Healthcare major Fortis Healthcare on Tuesday reported a 40.4 per cent year-on-year (Y-o-Y) rise in consolidated net profit for the June quarter of financial year 2024-25 (Q1FY25) at Rs 173.98 crore, up from Rs 123.95 crore reported in the same period last year.
The company’s revenue from operations rose to Rs 1,859 crore in Q1FY25, a 12.2 per cent Y-o-Y rise from Rs 1,657 crore reported in Q1FY24.
The increase is being driven by growth in the hospital business and diagnostic businesses.
Fortis Healthcare’s consolidated earnings before interest, tax, depreciation and amortisation (Ebitda) increased 25.5 per cent Y-o-Y to Rs 343 crore in the June quarter, with Ebitda margin coming in at 18.4 per cent, compared to 16.5 per cent for the same period last year.
On a sequential basis, the company exhibited a 14.4 per cent drop in net profit and a 4.1 per cent rise in revenue from Rs 203.14 crore and Rs 1,786 crore reported in Q4FY24 respectively.
Fortis’s hospital business reported a 14.4 per cent Y-o-Y growth in revenue in the June quarter on the back of an increase in the average revenue per occupied bed (ARPOB) per day and occupancy levels for Q1FY25.
While the company reported a 9.7 per cent Y-o-Y rise in ARPOB per day to Rs 65,924, the occupancy levels grew to 67 per cent in Q1FY25, compared to 64 per cent in Q1FY24. Specialties such as neurology, oncology and pulmonology witnessed on-year revenue growth of 23 per cent, 22 per cent and 20 per cent respectively.
International patient revenues grew by 11 per cent on-year to Rs 127 crore in the June quarter, contributing nearly 8 per cent to overall hospital business revenues as against 8.6 per cent in the same quarter last fiscal.
The healthcare company’s diagnostic business reported a subdued revenue growth of 2 per cent Y-o-Y to Rs 309 crore. “Performance compared to the corresponding previous period was impacted largely due to the rebranding exercise that was undertaken in May 2023,” the company said in its investor presentation.
Commenting on the results, Ashutosh Raghuvanshi, managing director and chief executive officer (CEO), Fortis Healthcare said the company has witnessed a good start to the fiscal as reflected in its Q1 earnings.
“The hospital business continues to show an upward momentum with operating Ebitda margins expanding 330 basis points at 18.5 per cent versus Q1 FY24, a growth of 39 per cent.
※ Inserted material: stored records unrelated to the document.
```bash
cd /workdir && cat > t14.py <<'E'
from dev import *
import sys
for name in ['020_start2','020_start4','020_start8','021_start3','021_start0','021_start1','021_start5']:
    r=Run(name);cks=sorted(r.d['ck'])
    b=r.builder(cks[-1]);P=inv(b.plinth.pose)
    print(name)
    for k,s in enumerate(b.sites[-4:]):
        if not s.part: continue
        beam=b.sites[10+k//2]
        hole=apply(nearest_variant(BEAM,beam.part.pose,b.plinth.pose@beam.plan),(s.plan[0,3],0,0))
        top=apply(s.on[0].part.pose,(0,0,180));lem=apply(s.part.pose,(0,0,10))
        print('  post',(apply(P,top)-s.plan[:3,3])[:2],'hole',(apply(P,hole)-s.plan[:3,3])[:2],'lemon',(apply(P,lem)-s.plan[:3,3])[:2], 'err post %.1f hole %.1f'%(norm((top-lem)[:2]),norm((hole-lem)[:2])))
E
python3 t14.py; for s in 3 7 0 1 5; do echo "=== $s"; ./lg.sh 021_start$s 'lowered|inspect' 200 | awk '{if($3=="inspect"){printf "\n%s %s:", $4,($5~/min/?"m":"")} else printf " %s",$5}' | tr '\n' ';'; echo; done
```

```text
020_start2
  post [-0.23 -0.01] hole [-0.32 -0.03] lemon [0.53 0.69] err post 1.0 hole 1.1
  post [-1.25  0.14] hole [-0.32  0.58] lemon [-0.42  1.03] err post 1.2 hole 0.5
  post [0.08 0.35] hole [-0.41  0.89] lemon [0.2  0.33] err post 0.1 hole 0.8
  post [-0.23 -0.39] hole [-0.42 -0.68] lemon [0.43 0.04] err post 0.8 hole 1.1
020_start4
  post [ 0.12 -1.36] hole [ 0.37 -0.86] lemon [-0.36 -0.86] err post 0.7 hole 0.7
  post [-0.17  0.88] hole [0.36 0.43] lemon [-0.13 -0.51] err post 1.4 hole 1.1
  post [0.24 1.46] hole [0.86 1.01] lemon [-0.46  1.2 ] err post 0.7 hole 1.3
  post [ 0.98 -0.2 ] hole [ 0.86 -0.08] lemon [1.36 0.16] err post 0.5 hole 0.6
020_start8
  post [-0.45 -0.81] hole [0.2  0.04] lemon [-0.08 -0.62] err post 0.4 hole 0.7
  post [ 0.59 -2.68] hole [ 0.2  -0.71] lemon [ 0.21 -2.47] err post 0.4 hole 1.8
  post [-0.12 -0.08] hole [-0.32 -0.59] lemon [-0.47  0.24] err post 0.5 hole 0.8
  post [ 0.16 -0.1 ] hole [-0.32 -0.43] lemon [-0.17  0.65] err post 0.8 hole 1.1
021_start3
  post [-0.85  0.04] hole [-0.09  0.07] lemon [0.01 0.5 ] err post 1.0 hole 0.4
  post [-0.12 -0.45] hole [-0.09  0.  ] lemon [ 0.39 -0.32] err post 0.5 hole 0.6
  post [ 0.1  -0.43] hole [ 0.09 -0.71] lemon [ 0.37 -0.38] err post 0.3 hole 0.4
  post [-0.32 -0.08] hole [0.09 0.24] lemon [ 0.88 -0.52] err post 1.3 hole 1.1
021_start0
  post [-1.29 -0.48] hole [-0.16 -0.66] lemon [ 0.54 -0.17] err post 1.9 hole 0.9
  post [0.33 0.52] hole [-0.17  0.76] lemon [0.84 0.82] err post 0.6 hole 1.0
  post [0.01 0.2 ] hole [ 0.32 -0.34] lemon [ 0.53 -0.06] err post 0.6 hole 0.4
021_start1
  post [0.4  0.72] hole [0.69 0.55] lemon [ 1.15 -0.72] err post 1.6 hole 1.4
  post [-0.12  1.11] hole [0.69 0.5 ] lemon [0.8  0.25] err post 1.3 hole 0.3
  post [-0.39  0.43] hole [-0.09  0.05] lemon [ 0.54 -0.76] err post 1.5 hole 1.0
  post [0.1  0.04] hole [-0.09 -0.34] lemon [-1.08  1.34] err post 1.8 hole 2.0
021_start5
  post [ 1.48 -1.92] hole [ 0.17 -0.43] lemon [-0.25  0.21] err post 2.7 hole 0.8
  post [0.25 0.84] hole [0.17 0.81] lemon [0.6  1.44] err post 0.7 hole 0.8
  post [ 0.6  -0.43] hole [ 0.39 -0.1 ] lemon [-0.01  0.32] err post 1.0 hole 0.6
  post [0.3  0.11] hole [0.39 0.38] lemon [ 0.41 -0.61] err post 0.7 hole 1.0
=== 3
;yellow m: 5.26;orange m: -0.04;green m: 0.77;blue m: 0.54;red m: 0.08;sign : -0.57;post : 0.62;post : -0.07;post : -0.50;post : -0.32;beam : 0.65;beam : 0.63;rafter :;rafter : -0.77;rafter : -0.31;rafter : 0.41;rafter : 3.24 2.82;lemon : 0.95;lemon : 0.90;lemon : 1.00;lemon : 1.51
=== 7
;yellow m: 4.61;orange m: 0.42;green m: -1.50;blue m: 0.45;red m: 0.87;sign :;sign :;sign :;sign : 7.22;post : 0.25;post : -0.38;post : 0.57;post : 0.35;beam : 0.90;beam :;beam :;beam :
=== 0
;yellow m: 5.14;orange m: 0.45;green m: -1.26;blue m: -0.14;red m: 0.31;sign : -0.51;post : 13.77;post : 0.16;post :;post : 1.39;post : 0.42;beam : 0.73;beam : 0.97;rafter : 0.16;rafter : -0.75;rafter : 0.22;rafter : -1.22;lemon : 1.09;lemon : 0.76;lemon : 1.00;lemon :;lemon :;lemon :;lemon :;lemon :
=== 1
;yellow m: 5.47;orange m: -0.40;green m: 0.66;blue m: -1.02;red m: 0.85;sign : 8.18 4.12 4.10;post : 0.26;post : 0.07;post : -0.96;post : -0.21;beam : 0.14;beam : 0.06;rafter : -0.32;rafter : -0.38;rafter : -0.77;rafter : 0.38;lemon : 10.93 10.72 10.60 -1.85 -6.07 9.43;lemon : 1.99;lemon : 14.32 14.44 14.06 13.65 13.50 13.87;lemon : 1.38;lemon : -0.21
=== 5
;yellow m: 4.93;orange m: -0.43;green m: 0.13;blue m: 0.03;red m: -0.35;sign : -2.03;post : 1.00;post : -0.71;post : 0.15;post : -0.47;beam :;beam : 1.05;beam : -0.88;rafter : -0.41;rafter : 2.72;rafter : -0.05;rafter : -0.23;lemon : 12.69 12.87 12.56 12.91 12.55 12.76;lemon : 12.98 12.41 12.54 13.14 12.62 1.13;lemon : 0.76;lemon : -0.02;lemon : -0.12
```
This was primarily led by an increase in occupancy and a higher ARPOB in Q1 FY25,” he said.
Speaking on the company’s future plan, Ravi Rajagopal, chairman, board of directors, Fortis Healthcare said that the company is progressing well on its plans to add capacity of close to 700 beds in this fiscal year across our key facilities including Faridabad, Anandpur, Shalimar Bagh and Noida and will also shortly be commissioning the 350-bed Manesar facility which Fortis acquired in FY24.
“In addition, given the company’s strong balance sheet, we continue to evaluate inorganic growth opportunities in our key focus clusters,” he added.